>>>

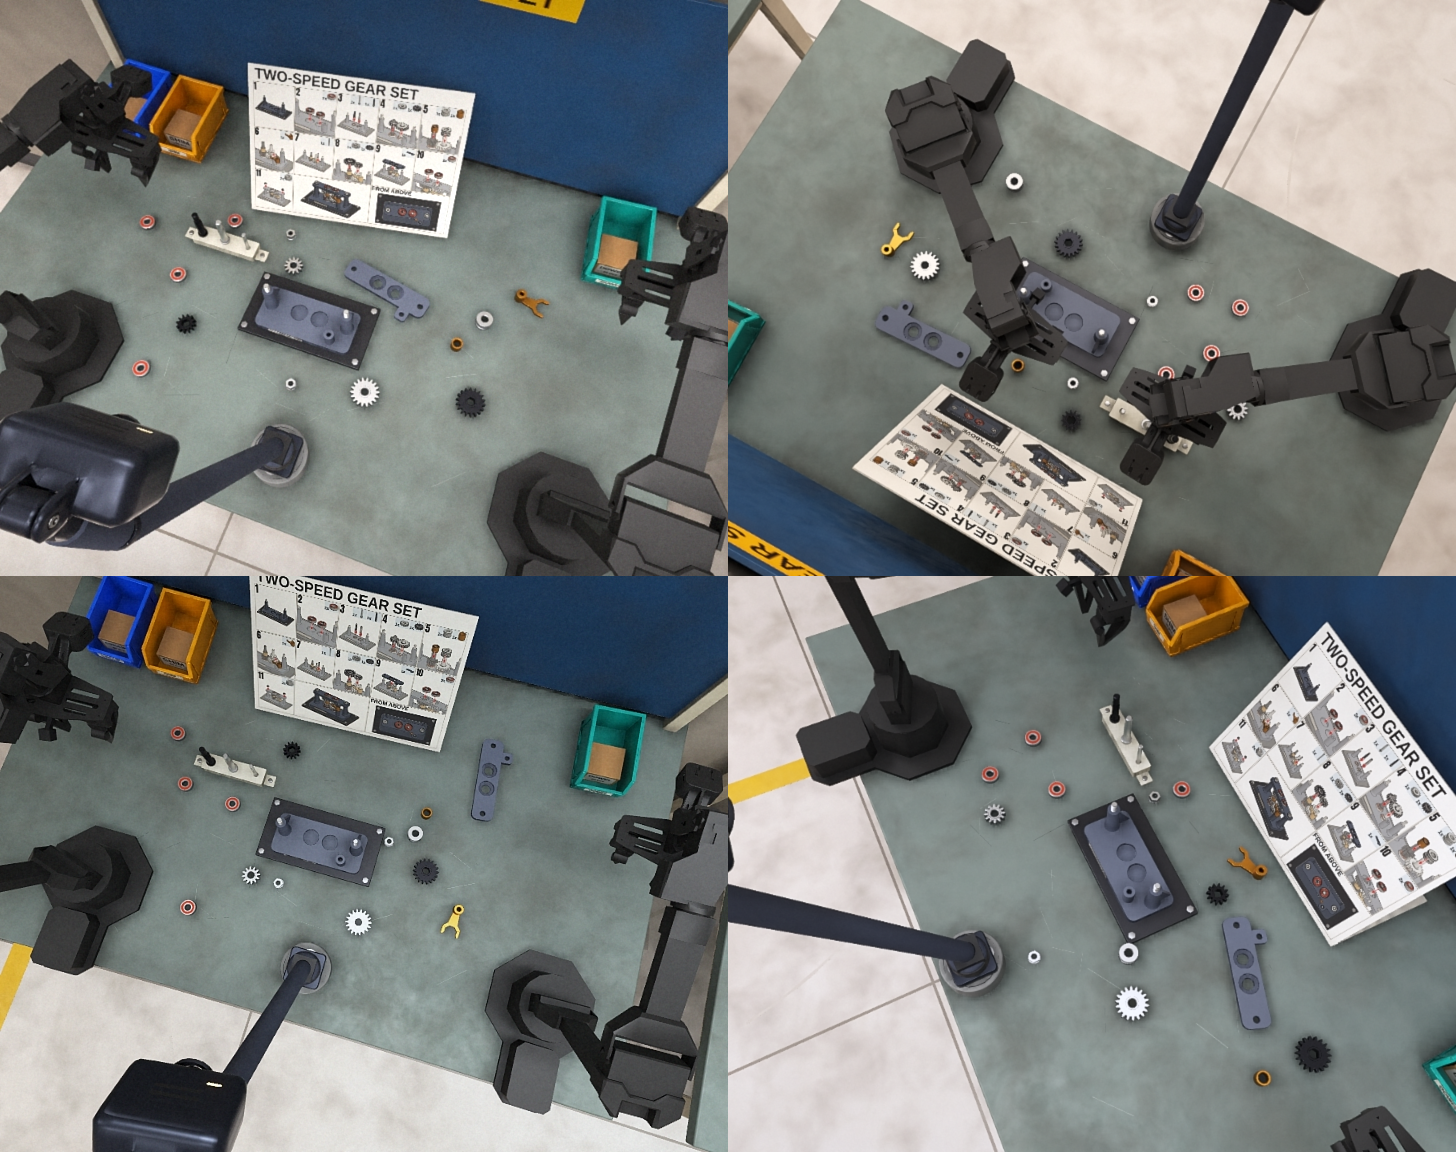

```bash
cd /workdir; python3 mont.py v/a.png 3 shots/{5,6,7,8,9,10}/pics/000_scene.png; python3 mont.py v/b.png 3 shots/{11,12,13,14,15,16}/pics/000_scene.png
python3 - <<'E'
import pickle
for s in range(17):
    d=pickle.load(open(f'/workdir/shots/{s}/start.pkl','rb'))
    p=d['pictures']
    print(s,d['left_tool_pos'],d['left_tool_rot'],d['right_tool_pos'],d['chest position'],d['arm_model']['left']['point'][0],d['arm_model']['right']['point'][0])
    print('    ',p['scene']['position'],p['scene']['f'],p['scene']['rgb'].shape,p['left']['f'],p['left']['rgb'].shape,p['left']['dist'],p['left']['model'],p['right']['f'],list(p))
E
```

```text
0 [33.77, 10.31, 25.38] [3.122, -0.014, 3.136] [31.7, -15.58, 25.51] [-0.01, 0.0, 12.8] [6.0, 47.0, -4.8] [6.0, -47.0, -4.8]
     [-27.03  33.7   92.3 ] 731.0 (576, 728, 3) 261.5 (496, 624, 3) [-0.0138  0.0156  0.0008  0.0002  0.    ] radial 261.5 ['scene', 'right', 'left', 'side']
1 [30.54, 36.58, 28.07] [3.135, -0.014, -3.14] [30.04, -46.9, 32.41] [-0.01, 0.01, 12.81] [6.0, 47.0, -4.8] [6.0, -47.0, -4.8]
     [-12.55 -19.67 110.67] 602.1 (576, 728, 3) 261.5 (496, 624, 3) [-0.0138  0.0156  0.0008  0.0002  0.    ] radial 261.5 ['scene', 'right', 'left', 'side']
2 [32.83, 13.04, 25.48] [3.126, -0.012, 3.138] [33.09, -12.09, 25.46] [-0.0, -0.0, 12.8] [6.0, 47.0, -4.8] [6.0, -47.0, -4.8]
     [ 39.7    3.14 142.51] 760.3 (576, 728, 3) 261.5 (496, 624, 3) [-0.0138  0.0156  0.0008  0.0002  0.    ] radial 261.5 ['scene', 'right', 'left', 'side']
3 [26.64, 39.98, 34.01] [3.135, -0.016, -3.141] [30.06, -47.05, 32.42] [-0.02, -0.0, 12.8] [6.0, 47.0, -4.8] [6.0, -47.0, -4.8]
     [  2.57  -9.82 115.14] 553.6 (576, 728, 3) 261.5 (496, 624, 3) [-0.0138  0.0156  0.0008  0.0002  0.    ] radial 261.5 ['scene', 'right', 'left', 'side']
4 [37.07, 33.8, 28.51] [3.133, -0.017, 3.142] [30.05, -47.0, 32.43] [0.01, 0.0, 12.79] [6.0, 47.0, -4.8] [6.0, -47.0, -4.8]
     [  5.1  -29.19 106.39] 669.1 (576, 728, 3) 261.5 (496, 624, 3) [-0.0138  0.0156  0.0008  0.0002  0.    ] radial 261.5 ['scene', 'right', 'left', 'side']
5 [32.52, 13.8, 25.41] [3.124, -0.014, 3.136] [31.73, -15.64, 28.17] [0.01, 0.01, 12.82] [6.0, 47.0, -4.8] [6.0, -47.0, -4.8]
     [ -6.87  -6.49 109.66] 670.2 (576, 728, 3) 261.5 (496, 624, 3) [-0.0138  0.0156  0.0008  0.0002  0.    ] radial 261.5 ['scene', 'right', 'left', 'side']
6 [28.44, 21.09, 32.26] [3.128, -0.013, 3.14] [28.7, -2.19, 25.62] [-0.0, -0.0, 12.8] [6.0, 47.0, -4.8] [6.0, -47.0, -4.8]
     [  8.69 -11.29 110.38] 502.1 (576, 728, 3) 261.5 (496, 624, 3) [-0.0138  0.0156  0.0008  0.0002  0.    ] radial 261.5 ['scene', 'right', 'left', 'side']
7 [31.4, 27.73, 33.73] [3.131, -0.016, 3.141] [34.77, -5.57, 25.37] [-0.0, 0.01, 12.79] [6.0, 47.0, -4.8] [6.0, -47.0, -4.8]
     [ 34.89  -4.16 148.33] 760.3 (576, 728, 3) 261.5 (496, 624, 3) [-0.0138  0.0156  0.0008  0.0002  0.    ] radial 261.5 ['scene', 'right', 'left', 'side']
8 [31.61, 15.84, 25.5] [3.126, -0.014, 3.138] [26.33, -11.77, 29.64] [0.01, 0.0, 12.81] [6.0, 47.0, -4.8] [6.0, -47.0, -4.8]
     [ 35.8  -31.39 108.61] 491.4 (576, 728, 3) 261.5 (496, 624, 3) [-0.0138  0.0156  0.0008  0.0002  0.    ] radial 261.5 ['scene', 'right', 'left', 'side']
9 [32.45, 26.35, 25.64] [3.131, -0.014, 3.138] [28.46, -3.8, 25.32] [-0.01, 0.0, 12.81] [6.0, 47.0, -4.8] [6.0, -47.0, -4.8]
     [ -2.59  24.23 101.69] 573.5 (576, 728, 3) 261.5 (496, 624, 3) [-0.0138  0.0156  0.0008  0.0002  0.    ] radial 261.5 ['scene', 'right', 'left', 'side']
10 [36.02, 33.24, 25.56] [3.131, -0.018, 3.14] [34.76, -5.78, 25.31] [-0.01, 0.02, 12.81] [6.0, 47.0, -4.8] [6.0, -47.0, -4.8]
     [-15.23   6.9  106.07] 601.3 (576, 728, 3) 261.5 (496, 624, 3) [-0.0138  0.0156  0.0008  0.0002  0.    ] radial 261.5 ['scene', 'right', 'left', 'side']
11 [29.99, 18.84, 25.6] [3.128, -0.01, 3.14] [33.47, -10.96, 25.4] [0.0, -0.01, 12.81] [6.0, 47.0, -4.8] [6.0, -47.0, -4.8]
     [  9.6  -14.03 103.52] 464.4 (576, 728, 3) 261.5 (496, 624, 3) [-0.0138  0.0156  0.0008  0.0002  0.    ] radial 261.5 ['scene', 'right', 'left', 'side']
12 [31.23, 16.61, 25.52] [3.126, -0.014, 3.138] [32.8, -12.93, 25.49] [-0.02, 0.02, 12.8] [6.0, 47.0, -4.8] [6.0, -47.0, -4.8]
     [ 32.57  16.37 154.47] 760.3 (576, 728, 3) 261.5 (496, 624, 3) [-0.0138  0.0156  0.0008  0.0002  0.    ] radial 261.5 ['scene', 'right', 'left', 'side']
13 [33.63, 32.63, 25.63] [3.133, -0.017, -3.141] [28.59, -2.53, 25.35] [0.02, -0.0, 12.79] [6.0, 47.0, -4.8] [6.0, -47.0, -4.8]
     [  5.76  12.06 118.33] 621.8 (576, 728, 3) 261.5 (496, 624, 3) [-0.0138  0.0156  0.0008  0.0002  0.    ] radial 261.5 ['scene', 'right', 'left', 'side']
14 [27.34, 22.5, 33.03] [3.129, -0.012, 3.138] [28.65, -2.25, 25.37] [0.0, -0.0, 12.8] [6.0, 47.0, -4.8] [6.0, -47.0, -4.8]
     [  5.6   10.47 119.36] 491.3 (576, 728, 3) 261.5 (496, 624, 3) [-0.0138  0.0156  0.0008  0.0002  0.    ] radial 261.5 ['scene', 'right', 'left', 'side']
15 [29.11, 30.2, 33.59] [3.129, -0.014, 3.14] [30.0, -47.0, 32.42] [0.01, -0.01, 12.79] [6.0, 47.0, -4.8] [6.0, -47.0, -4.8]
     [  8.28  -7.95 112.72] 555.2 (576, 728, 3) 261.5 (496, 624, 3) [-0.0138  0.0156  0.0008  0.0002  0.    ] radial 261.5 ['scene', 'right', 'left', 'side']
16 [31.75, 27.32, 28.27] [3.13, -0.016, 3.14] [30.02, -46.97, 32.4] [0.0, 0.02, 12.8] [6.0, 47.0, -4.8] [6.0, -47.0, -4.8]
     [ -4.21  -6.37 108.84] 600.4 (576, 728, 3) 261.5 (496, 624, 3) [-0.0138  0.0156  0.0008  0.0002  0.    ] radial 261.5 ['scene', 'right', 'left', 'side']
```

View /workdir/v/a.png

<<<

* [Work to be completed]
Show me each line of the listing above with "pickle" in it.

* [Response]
import pickle
    d=pickle.load(open(f'/workdir/shots/{s}/start.pkl','rb'))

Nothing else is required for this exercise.